Nor was it Apollo alone who desired the friendship of Hyacinthus. Zephyrus, god of the South Wind, had known him before Apollo crossed his path and had eagerly desired him for a friend. But who could stand against Apollo? Sulkily Zephyrus marked their ever-ripening friendship, and in his heart jealousy grew into hatred, and hatred whispered to him of revenge. Hyacinthus excelled at all sports, and when he played quoits it was sheer joy for Apollo, who loved all things beautiful, to watch him as he stood to throw the disc, his taut muscles making him look like Hermes, ready to spurn the cumbering earth from off his feet. Further even than the god, his friend, could Hyacinthus throw, and always his merry laugh when he succeeded made the god feel that nor man nor god could ever grow old. And so there came that day, fore-ordained by the Fates, when Apollo and Hyacinthus played a match together. Hyacinthus made a valiant throw, and Apollo took his place, and cast the discus high and far. Hyacinthus ran forward eager to measure the distance, shouting with excitement over a throw that had indeed been worthy of a god. Thus did Zephyrus gain his opportunity. Swiftly through the tree-tops ran the murmuring South Wind, and smote the discus of Apollo with a cruel hand. Against theforehead of Hyacinthus it dashed, smiting the locks that lay upon it, crashing through skin and flesh and bone, felling him to the earth. Apollo ran towards him and raised him in his arms. But the head of Hyacinthus fell over on the god’s shoulder, like the head of a lily whose stem is broken. The red blood gushed to the ground, an unquenchable stream, and darkness fell on the eyes of Hyacinthus, and, with the flow of his life’s blood, his gallant young soul passed away.

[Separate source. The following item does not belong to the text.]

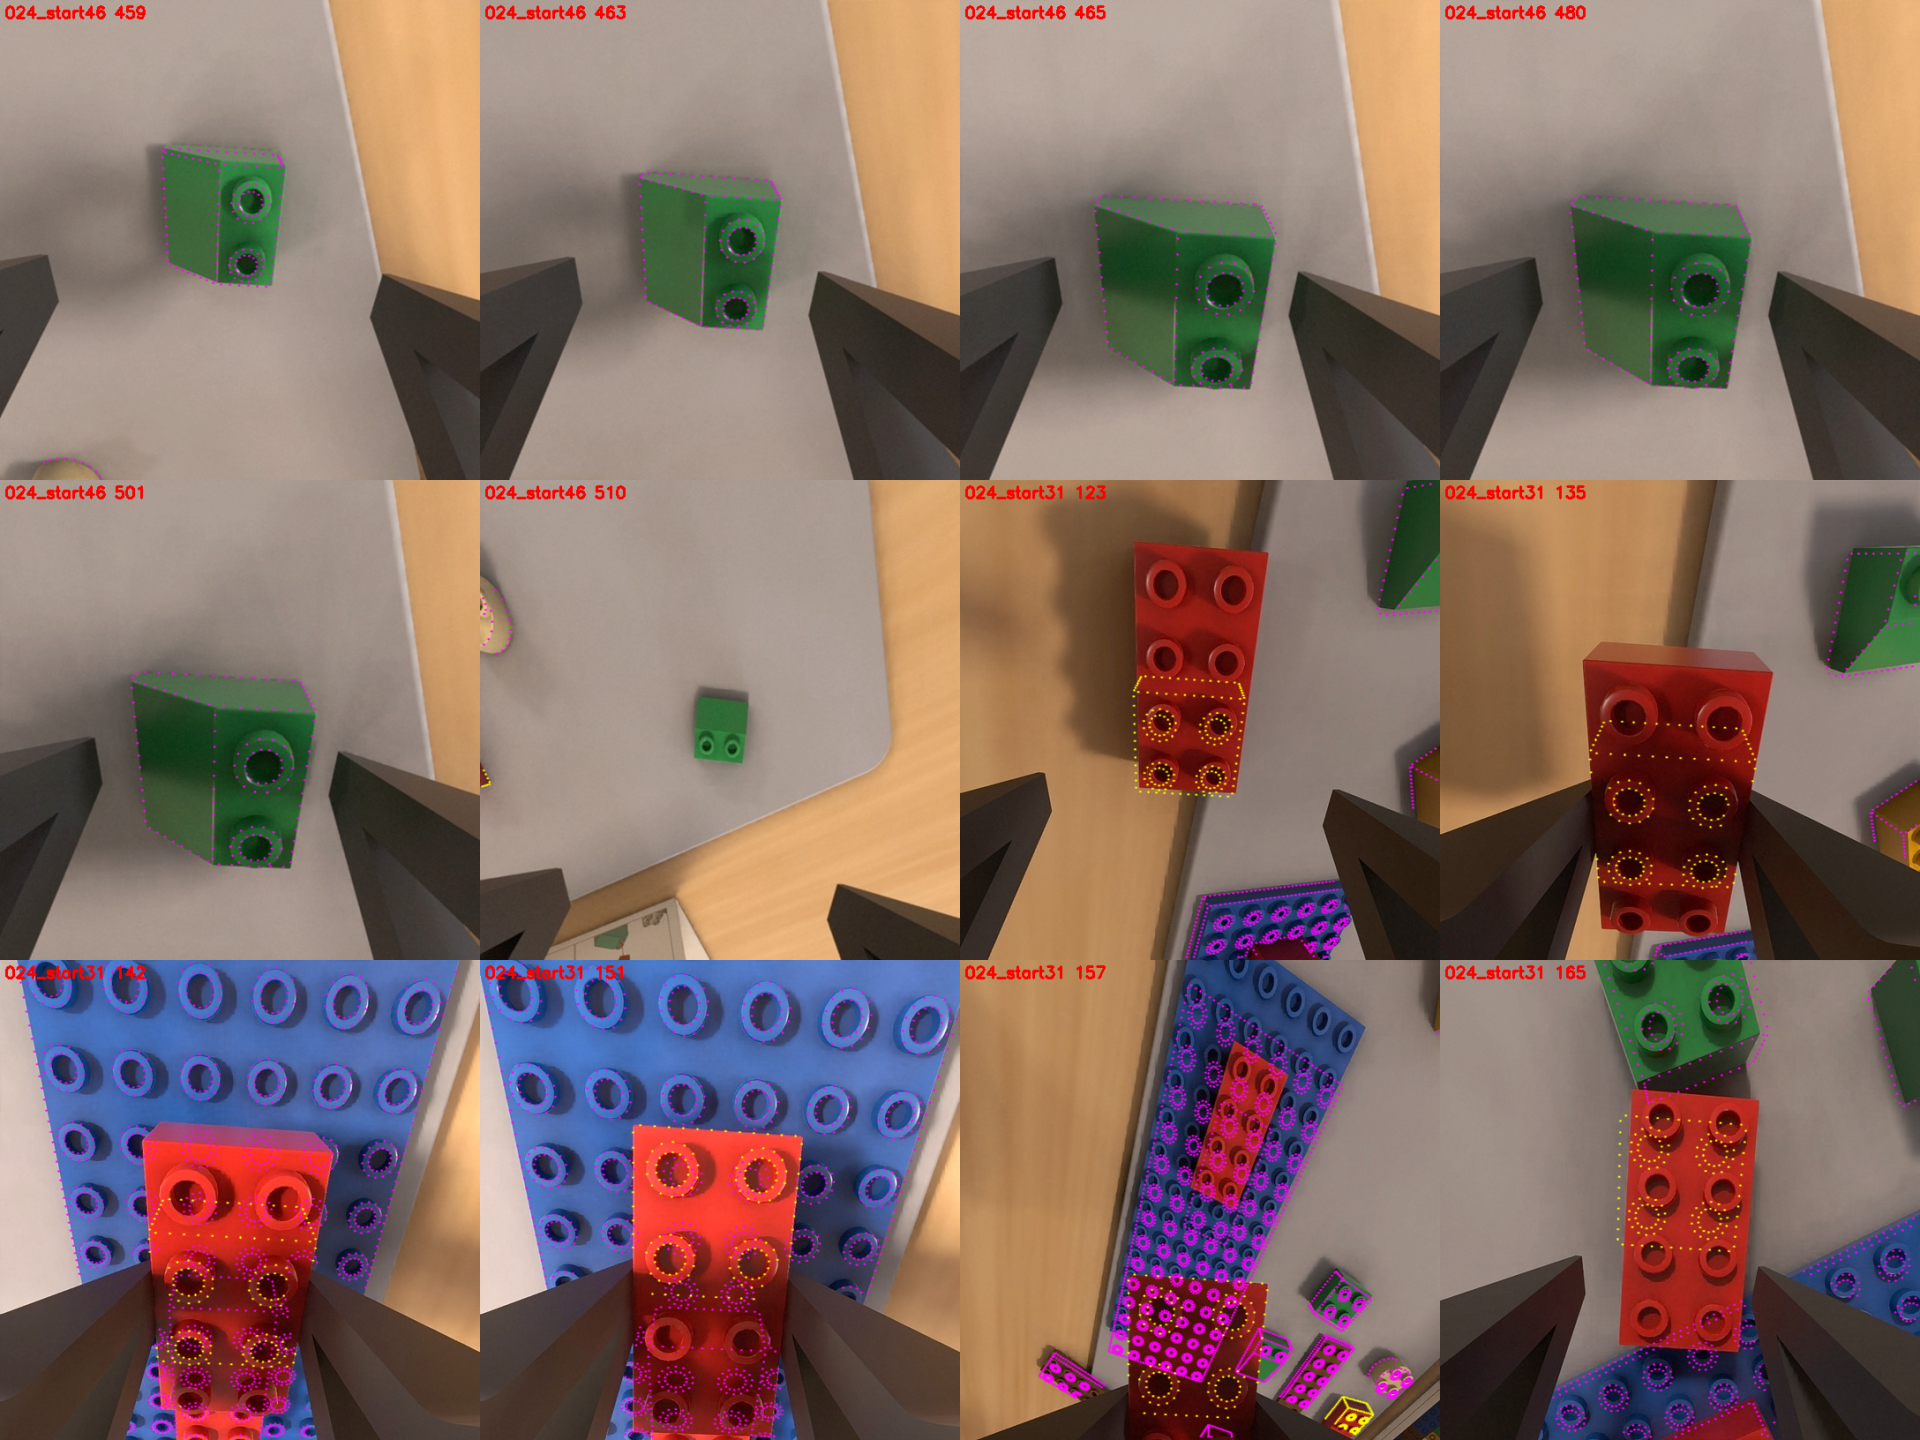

“Would that I could die for thee, Hyacinthus!” cried the god, his god’s heart near breaking. “I have robbed thee of thy youth. Thine is the suffering, mine the crime. I shall sing thee ever—oh perfect friend! And evermore shalt thou live as a flower that will speak to the hearts of men of spring, of everlasting youth—of life that lives forever.”
As he spoke, there sprang from the blood-drops at his feet a cluster of flowers, blue as the sky in spring, yet hanging their heads as if in sorrow.[4]